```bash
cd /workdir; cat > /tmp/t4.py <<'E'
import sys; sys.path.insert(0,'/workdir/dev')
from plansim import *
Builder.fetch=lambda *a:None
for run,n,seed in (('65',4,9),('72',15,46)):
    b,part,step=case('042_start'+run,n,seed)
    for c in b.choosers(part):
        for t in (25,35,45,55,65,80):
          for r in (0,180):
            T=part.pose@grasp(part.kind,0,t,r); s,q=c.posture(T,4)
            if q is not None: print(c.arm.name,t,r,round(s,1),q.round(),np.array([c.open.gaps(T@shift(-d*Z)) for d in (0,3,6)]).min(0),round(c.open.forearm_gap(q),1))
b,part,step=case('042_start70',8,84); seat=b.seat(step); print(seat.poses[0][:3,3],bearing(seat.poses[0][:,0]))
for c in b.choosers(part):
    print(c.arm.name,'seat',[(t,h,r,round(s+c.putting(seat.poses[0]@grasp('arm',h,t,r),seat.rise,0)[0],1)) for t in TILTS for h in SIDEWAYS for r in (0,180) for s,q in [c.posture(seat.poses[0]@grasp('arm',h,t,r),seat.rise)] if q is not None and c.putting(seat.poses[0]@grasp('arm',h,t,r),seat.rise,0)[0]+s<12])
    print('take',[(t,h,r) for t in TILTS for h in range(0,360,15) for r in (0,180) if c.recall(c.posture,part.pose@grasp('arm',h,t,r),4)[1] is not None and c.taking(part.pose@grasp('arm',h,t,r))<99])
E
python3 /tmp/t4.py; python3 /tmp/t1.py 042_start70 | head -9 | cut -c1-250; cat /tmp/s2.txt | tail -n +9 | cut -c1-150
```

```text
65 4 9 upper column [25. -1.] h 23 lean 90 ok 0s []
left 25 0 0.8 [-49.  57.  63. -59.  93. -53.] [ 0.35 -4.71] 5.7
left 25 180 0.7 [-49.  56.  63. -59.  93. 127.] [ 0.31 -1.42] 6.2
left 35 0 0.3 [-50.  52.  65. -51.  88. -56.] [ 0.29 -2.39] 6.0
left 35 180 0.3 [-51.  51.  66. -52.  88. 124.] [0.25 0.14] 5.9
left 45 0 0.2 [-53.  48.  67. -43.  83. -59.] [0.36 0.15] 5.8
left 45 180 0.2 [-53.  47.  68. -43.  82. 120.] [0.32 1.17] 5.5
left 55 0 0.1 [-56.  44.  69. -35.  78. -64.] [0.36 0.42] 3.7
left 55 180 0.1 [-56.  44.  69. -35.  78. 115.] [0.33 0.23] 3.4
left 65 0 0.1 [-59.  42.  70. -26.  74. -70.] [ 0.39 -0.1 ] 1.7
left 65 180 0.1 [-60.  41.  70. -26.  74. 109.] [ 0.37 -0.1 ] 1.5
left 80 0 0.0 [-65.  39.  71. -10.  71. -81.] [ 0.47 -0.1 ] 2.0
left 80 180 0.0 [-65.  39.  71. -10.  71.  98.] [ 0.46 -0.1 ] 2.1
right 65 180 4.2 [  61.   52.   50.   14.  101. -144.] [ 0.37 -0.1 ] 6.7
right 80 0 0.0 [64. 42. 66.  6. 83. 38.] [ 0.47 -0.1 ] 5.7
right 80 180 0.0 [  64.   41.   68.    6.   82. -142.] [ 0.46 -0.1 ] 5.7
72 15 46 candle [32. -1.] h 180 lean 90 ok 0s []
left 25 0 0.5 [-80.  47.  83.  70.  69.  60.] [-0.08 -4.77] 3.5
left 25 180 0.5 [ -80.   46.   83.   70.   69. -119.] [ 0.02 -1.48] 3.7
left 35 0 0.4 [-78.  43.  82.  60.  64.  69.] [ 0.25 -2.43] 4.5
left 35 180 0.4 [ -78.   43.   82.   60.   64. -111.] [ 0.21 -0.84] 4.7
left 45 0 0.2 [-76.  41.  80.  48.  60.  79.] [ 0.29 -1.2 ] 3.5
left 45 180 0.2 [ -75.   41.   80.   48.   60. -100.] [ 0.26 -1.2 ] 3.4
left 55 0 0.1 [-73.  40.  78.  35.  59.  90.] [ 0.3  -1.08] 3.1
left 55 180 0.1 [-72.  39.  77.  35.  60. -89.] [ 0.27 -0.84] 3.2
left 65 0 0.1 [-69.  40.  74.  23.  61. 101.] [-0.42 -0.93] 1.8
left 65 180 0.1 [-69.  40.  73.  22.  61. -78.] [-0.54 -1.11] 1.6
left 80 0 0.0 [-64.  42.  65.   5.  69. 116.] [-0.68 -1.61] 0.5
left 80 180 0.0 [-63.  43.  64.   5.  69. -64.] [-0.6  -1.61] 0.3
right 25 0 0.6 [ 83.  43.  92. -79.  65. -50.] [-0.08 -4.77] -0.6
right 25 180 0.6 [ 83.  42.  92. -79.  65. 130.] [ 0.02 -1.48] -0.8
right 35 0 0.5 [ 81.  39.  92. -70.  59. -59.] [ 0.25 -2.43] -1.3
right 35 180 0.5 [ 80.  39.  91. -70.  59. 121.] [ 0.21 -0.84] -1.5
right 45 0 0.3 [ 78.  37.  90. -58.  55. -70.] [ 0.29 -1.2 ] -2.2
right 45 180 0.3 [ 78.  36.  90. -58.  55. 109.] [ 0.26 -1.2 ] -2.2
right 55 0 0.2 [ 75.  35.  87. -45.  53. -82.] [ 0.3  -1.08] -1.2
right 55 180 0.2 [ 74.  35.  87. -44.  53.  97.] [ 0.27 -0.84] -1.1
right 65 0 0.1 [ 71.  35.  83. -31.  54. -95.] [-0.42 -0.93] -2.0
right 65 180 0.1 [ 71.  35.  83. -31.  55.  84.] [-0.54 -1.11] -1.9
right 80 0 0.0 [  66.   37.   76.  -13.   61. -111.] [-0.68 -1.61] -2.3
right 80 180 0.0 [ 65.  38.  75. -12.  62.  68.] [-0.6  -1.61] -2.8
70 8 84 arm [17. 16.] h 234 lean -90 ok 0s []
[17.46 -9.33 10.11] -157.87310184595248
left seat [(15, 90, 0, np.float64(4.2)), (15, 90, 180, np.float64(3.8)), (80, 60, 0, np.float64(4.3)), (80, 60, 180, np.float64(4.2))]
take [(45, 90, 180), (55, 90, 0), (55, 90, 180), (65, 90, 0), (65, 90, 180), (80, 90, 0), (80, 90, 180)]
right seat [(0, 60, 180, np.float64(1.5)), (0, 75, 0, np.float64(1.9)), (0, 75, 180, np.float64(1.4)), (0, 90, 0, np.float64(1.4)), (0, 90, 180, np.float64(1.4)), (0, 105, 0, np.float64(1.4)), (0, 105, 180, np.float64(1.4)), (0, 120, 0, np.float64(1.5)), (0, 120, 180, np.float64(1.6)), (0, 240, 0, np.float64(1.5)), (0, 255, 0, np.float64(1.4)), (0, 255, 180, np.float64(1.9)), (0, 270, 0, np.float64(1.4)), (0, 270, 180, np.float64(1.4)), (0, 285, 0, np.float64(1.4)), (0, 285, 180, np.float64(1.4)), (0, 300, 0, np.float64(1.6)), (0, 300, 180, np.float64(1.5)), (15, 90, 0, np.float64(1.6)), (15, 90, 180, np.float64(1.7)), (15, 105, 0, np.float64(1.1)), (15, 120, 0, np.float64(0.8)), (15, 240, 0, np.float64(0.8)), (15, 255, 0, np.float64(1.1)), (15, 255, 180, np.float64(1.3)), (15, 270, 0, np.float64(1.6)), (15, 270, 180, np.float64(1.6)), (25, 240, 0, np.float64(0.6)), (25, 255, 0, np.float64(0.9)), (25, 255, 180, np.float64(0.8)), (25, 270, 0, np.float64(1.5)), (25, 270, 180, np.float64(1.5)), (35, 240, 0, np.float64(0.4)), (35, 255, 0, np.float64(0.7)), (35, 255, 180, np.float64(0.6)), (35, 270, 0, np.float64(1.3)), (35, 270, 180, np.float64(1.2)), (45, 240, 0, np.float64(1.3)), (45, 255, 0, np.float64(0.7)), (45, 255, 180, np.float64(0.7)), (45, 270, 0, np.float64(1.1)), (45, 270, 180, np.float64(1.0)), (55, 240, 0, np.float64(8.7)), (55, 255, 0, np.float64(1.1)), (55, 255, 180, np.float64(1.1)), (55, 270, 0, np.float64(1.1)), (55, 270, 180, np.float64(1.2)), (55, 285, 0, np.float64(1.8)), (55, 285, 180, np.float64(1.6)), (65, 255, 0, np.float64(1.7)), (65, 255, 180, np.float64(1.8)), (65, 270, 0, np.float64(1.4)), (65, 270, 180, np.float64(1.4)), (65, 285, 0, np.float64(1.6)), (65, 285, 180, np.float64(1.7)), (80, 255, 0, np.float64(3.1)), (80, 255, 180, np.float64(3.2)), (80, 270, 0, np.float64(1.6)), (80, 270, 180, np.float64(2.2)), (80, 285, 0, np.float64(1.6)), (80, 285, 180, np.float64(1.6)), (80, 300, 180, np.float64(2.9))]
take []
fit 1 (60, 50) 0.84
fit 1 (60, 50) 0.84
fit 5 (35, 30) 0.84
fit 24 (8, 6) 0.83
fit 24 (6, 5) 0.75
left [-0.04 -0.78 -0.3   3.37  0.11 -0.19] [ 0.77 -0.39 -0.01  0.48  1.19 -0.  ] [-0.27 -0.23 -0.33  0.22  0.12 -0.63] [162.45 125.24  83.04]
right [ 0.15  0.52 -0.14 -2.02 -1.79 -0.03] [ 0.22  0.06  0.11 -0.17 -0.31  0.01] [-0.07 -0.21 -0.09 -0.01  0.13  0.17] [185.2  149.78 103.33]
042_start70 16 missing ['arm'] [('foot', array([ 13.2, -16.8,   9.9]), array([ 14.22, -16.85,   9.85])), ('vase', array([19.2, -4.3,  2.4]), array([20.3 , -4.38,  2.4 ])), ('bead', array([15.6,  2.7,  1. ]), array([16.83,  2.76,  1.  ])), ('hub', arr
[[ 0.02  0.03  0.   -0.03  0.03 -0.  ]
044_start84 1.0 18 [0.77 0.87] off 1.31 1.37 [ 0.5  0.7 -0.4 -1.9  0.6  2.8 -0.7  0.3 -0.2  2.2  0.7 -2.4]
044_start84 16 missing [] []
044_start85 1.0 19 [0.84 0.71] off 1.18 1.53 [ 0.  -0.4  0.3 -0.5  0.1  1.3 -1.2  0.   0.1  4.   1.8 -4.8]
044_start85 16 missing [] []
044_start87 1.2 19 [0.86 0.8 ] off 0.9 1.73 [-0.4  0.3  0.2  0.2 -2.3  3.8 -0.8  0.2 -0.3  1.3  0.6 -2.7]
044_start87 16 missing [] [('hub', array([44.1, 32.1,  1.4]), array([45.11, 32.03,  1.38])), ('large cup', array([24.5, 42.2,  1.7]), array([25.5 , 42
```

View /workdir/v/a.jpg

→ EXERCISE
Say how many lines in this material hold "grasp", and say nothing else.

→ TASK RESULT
3